No primeiro trimestre de 2025, a Coreia do Sul foi o segundo maior exportador global de cosméticos, com US$ 3,61 bilhões, atrás apenas dos Estados Unidos. Marcas coreanas de skincare, como VT Cosmetics e COSRX, passaram a disputar espaço também no haircare, levando para o cabelo ativos até então reservados ao rosto, caso da centella asiática, do PDRN e de peptídeos.

A Aromatica, marca coreana de couro cabeludo fundada em 2004, ampliou a distribuição internacional em 2026 com a entrada no site da rede americana Ulta Beauty e nas lojas físicas e digitais da rede alemã Rossmann, com fórmulas à base de alecrim, tea tree e quinoa voltadas a queixas específicas de oleosidade, sensibilidade e queda.

O caso Keune

Vital Nutrition - Keune

A linha Vital Nutrition, com Immortelle, chega em shampoo, condicionador, máscara, spray e creme SPA (Divulgação)

Um exemplo recente desse movimento é o relançamento da linha Keune Care, da Keune Haircosmetics, marca holandesa fundada em 1922 pelo químico Jan Keune. A nova versão chegou às lojas em 13 de abril com 48 produtos organizados em 15 prescrições, entre xampus, condicionadores, máscaras e finalizadores, desenvolvidos com cientistas da marca a partir de pesquisas apresentadas em congressos internacionais na Ásia.

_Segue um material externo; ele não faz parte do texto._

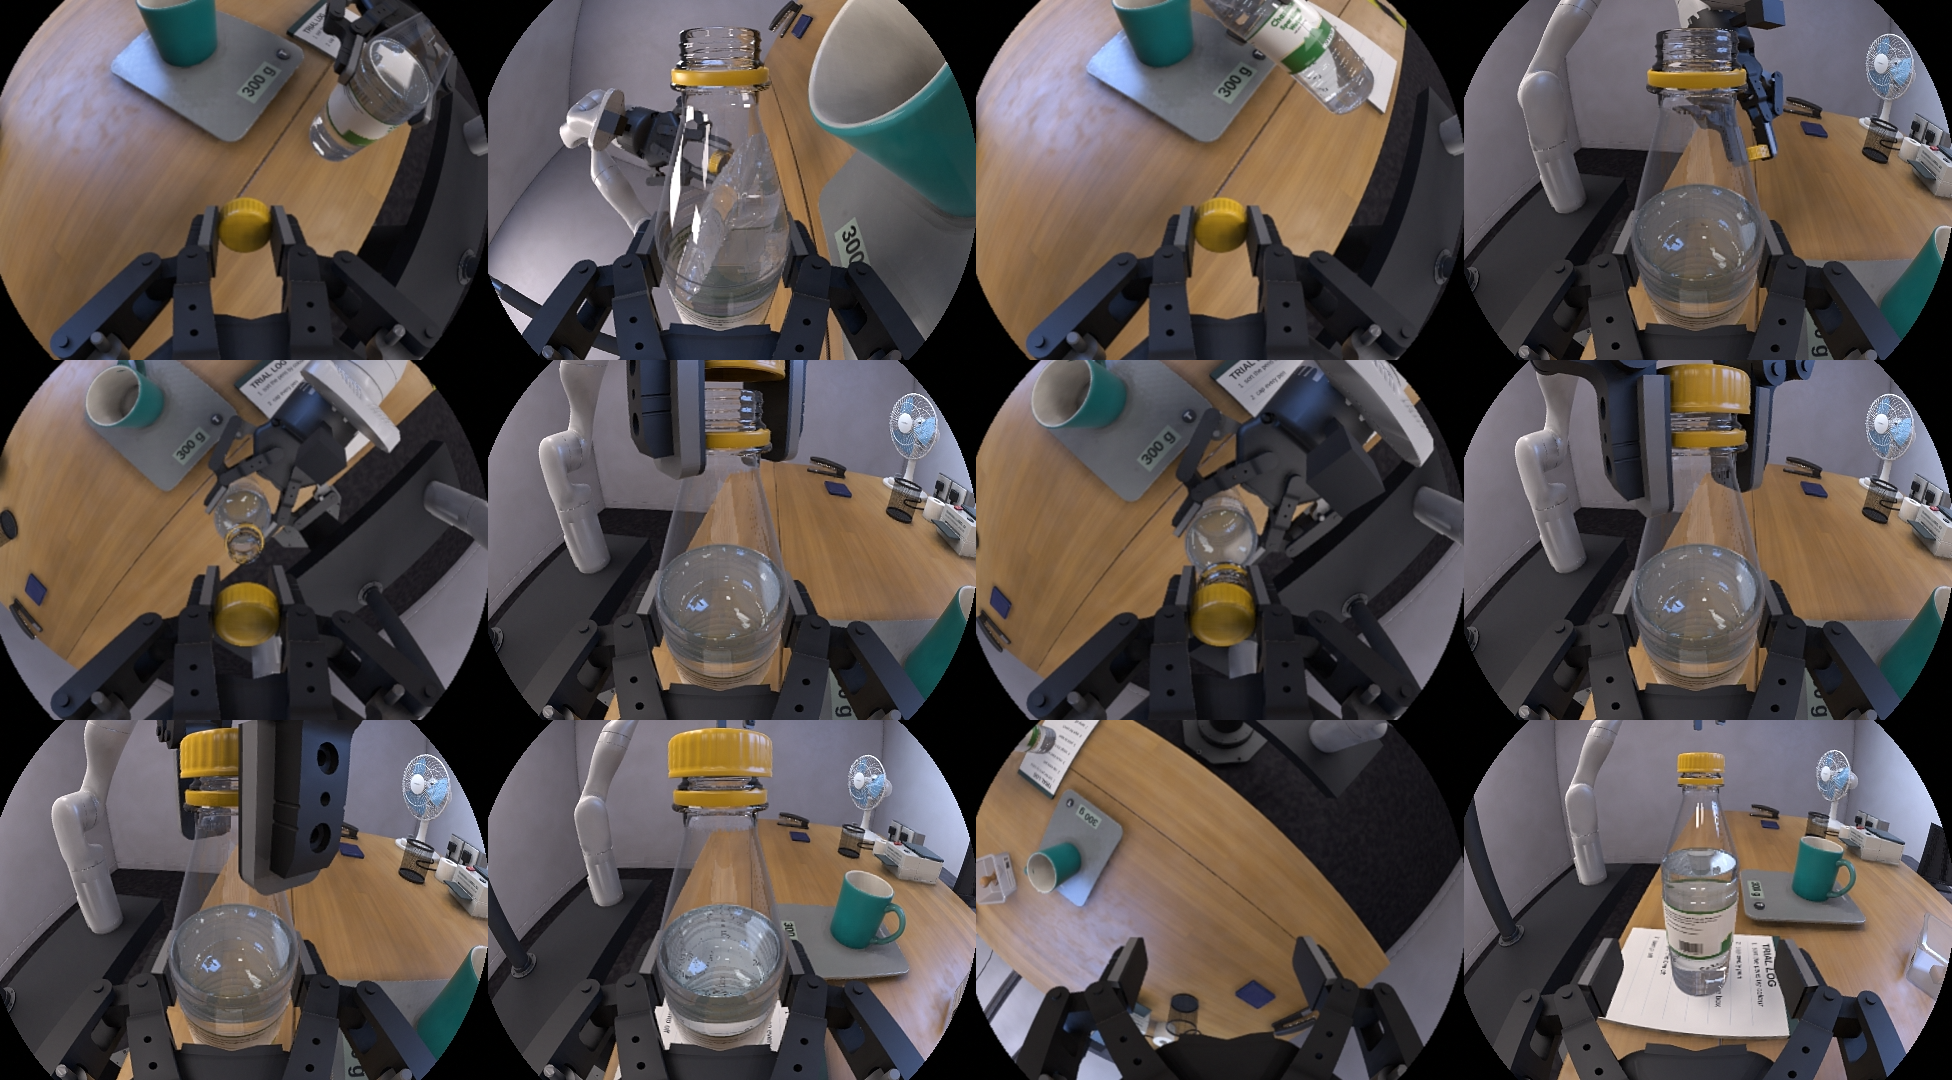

O portfólio inclui ativos até então associados ao skincare facial. O Immortelle, extrato rico em antioxidantes, aparece pela primeira vez em uma fórmula capilar da marca, na linha Vital Nutrition. O extrato de orquídea integra a linha Radiant Gloss. Já a Long & Strong combina centella asiática com uma proposta híbrida voltada à raiz e à extensão do fio, com resultados de teste clínico de 60 dias nos quais 94% dos participantes relataram redução de queda e aumento de densidade capilar.

As embalagens também mudaram, agora produzidas com plástico reciclado pós-consumo, com um design minimalista inspirado nos frascos de farmácias holandesas, referência direta ao fundador da marca. Produtos da linha Keune Care já vendidos hoje, como o xampu Derma Sensitive de 80ml, giram em torno de R$ 60, patamar que a nova coleção deve manter como referência de entrada.

De salão para casa

O relançamento também acompanha uma mudança de estratégia comercial. A Keune tem quase 30 anos de operação no Brasil e presença em 8 a cada 10 dos principais salões do país, mas passa a mirar com mais força o consumidor final, com produtos vendidos em perfumarias como Sephora, Soneda e Mundo do Cabeleireiro, além de canais online como o site da marca, Época Cosméticos e Beleza na Web.

Esse avanço em direção ao consumo doméstico já vinha sendo preparado com outras frentes do portfólio, caso da linha de finalizadores Style e da linha vegana e cruelty-free So Pure, com opção de refil e até 92% de ingredientes naturais.